The bathroom looks amazingly better. The ceiling has been mudded, the wallpaper finished — it looks like a bathroom near completion instead of a semi-civilized hole to pee in. Unfortunately, we need more mud, which means a trip to town, which means we may as well pick up some veggies, more hummus, more appropriate shade cloth for Siberia….

I see why a trip to town, 20 minutes away, turns hours long and eats the day.

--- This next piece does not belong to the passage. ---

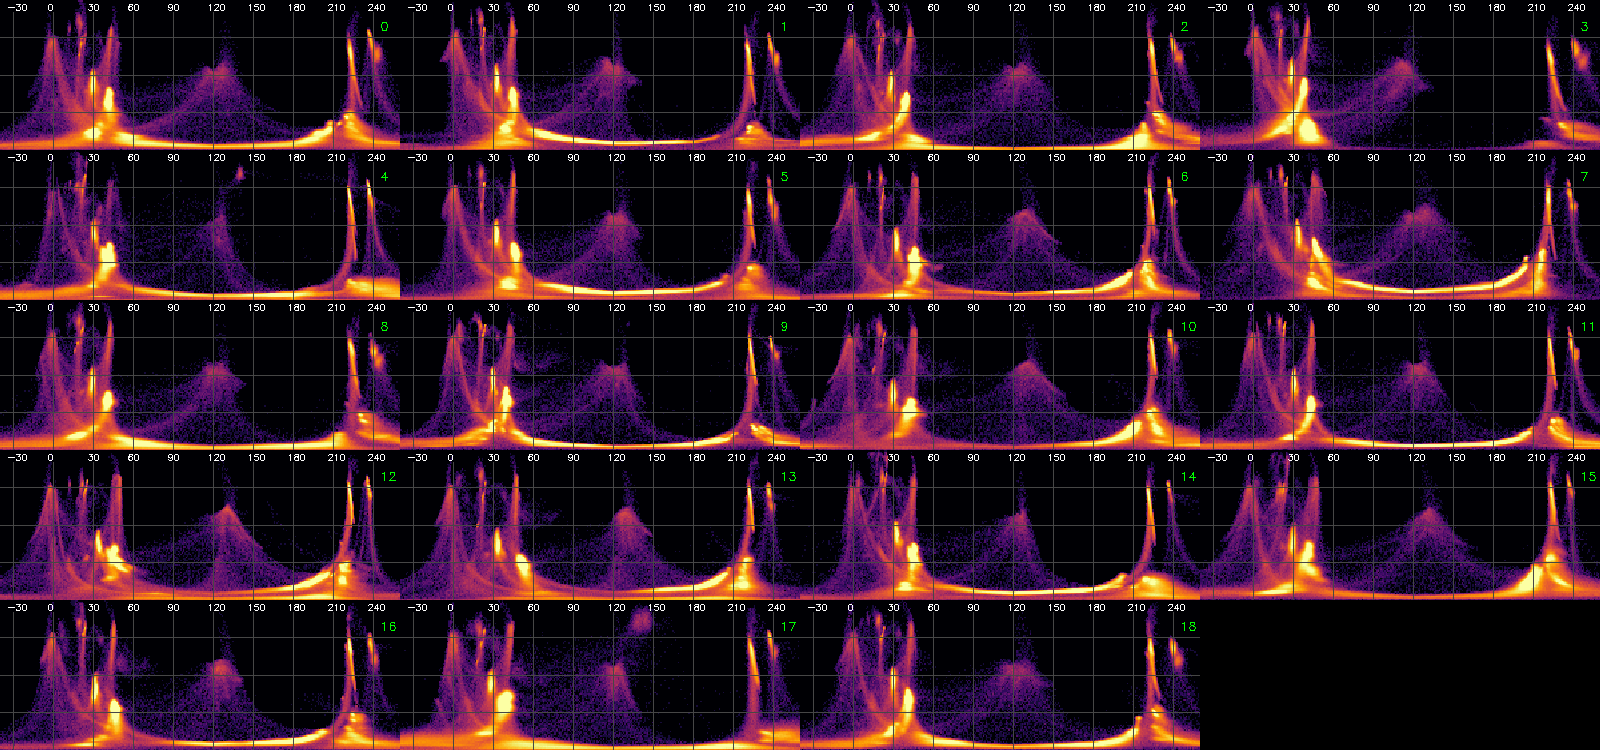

We collected a gallon of berries in half an hour, when dusk made it impossible to pick berries without picking thorns. Ouch! They were wonderful al Mascarpone (which means with gangster from Madagascar*. Don’t ask me, I just report the trivia, I don’t make it up…), and wonderful compoted and heaped over buckwheat pancakes this morning. More are definately in order, however.

    Get it together, Mnarra:

  1. Augh! Kill whichever puppy has gas! [chokes] Nothing worse than a puppy whistling at one end….
  2. Finish this damned chapter so I can get to fun stuff, like death-threats and enormous guilt
  3. Get supplies from town
  4. Hang shade cloth on Siberia
  5. Water Siberia
  6. Write about puppy
  7. Finish mudding the bathroom
  8. Make beer
  9. Write critiques for the1st100words
  10. Pick more berries tonight

*I have just been informed that I was mistaken about the etymology of al Mascarpone. Mascarpone is a small village in northern Italy, known for producing a wide variety of neutered chickens for show gardens, presumably for the benfit of the upper classes. Apparently, these are bred free-range and ubiquitous. You can’t swing…well, a dead castrato rooster without hitting one. Any dish, therefor, eaten in this town was eaten in the company of modified poultry. Fruit al Mascarpone, being fruit with a rich cheese sauce, actually refers to the origins of the dish, and should be interpreted as “fruit eaten in the company of castrated chickens.”